A cage-based HOF (3D-CageHOF-1) was discovered using computational CSP calculations and structural invariants to allow systematic comparisons between two CSP landscapes. In the mesoporous HOF phase, the bulky cage cores prevent network interpenetration, leading to the first example of a mesoporous non-interpenetrated 3D cage-HOF structure. 3D-CageHOF-1 has good structure stability after removing guest molecules from its pores, and its activated structure has a high BET surface area. The mesoporous structure 3D-CageHOF-1 could lead to new applications of HOFs in host–guest chemistry by enabling larger guests to occupy the crystal pores, such as enzymes.[56]

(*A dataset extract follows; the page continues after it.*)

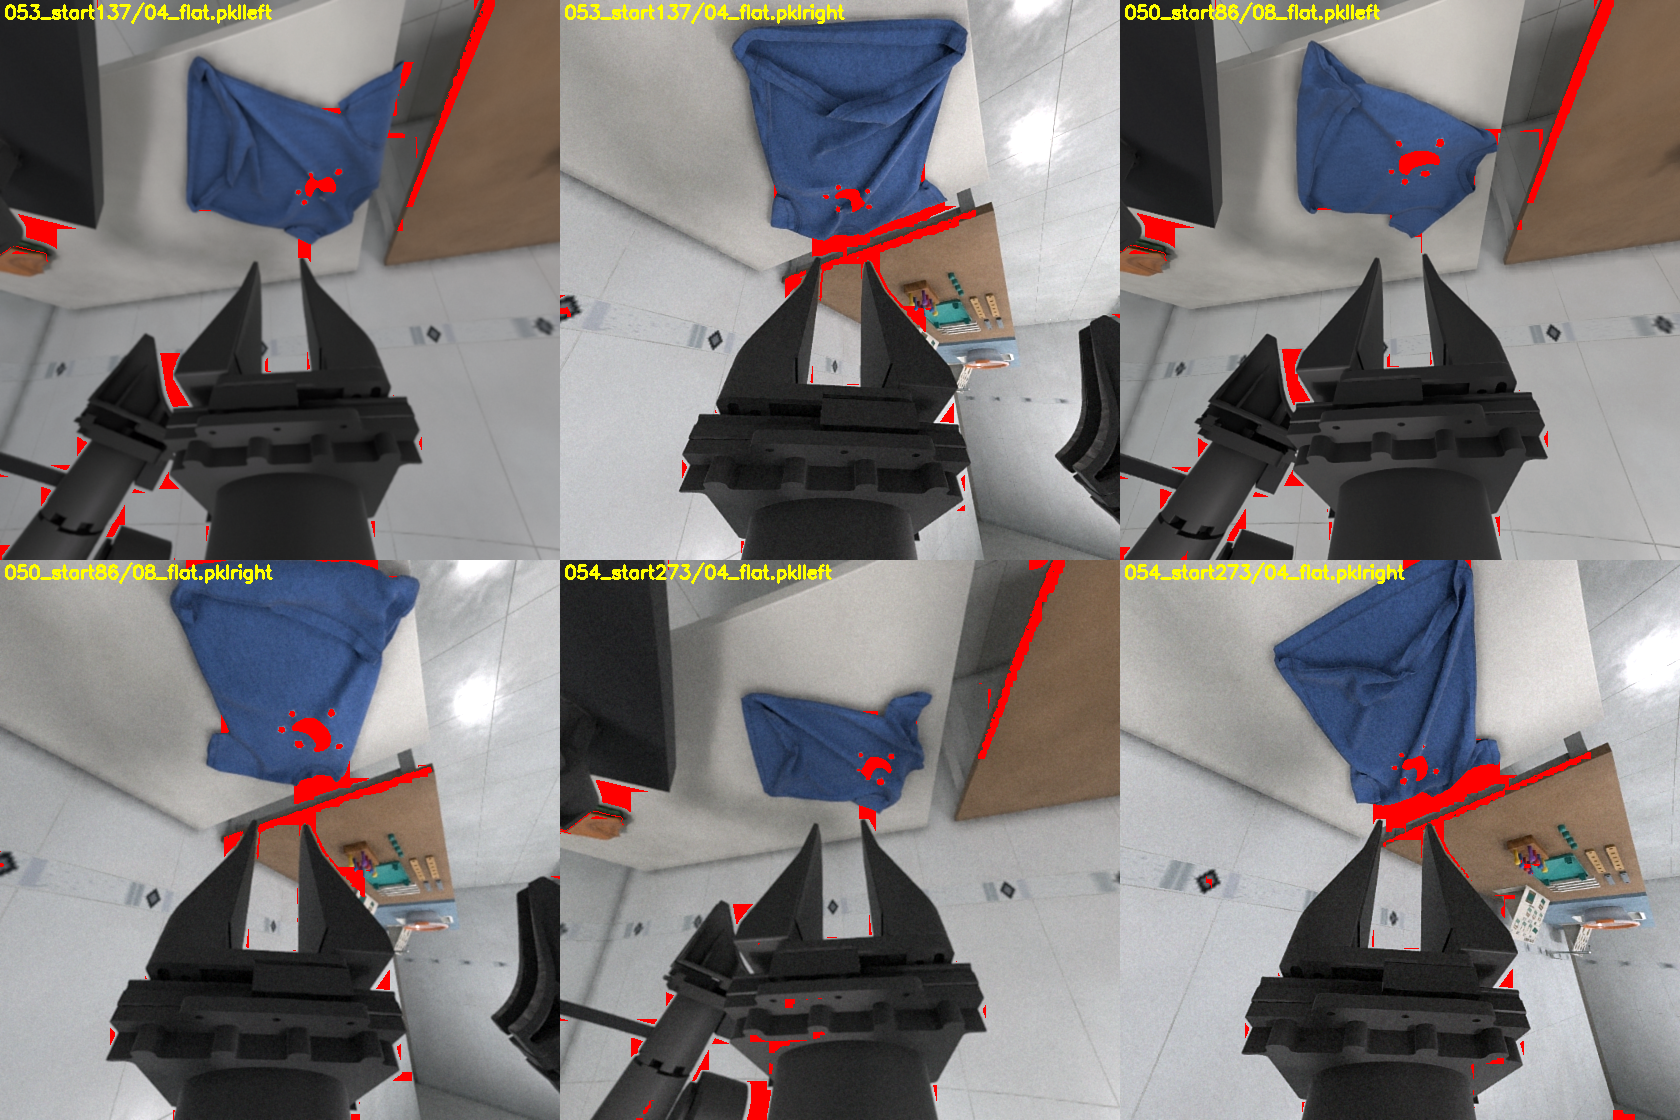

This study is also the first example of a molecular crystal that was computationally identified using a combination of CSP and structural invariants. Here, this led to the experimental discovery of a rare example of a mesoporous HOF. More broadly, we anticipate that this strategy will help to identify other functional molecular crystals by leveraging the proven power of structural analogy, supported by a priori lattice energy calculations and a formal metric for structural similarity between energy landscapes.